Философско-антропологический анализ социальной рекламы позволяет выявить те экзистенциалы, которые, с одной стороны, способны мотивировать учреждение здесь-бытия Я, а с другой стороны — конституировать обращенность к бытию-с-другими. Темы заботы о близких, о себе, отношения к разного рода социальным институциям — открывают собственно человеческое измерение, поле для здесь-бытия и бытию-с-другими: они не связаны лишь с пользой, выгодой и практическим интересом. Вполне естественно, что любое и сообщество, и общество складывается и живет в практиках признания определенных символических или, по крайней мере, квазисимволических комплексов, назначение которых состоит в порождении и образа Я, и образа другого, то есть в том, что Лакан называл «процессом первичной идентификации» (когда индивид принимает на себя символический образ Другого, который, в свою очередь, укоренен в определенном символическом поле. При этом символизмы, ответственные за учреждение сообществ на уровне экзистенциалов, должны разворачивать в социальном поле измерений, соразмерных жизненному миру Я. Поэтому социальная реклама, оперирующая и диссеминирующая ценностные ориентиры, «… включается в систему страховки мотивации. В конечном счете понятие ценности означает тогда те предпочтения, из которых можно исходить в социальной коммуникации, [470] не оказываясь перед необходимостью считаться с противоречиями… Самый заметный признак ценностей состоит в том, что коммуницируют они незаметно. Они предполагаются в форме намеков и импликаций» 1.
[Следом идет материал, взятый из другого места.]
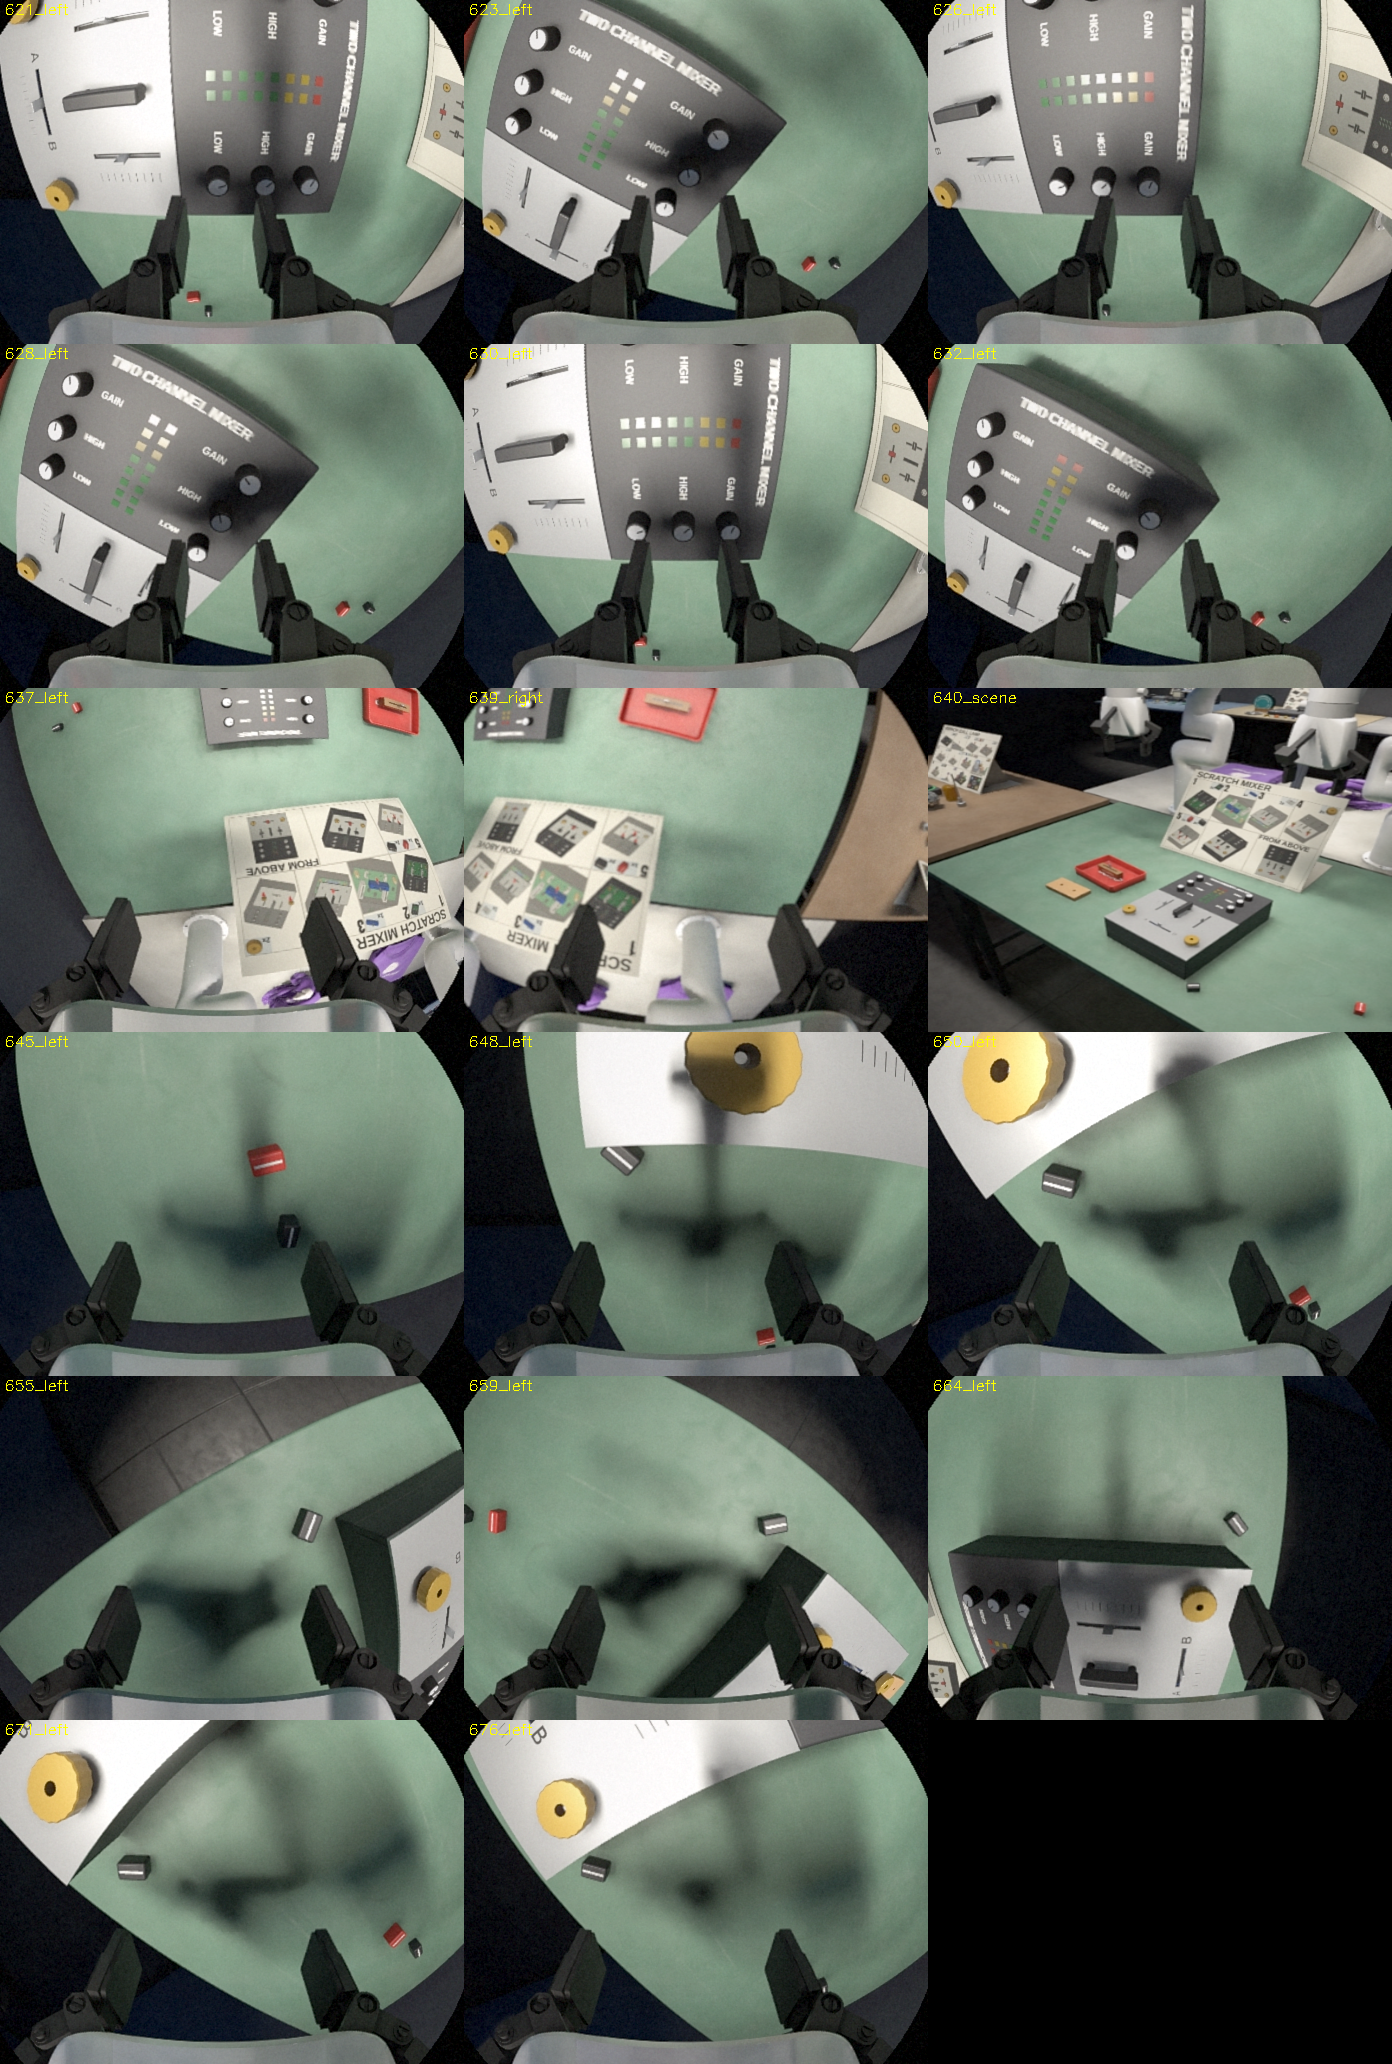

В противном случае ресоциализация, столь существенная и для сообществ, и для общества, и для индивидов происходит без эмотивной привязанности, закладывая либо безразличное равнодушие к институциям социальности, либо, не давая интимно экзистенциального типа связности, лишает отношение к этим институциям интеллигибельности, порождая из утраченного смысла — агрессию.
Процесс экспликации и более-менее точной артикуляции определяется или измышляется всякий раз, когда пытаются учредить связность людей в обществе, то есть превратить бытие-с-другими в фактичность. Поэтому практики, учреждающие, разворачивающие и поддерживающие подобную фактичность, всегда политичны. Это может относится к обществу, но справедливо и в отношении и различного рода сообществ, социальных групп и даже в отношении Я, так как политикой является и учреждение отношений с другими или бытия-с-другими, и установление отношений с самим собой. Само действие оказывается всегда политичным в силу того, что оно и учреждает, и репрезентирует связность.
Послания социальной рекламы должны быть способны проблематизировать очевидности повседневности (зачастую основывающиеся исключительно на принципе «социального близкодействия» и обладающие потому весьма ограниченным социальным горизонтом), и, тем самым, мотивировать поступки, способные укрепить социальную связанность и позиционность социального Я. Однако даже аналитика массового общества предполагает различение типов человека, что в свою очередь требует отчетливого понимания и различения как самих «посланий», так и техник отправления социальной рекламы.
- [1] Луман Н. Тавтология и парадокс в самоописаниях современного общества // Социо-Логос. Социология, антропология, метафизика. Вып. 1. М.: Прогресс, 1991. С. 206 сл.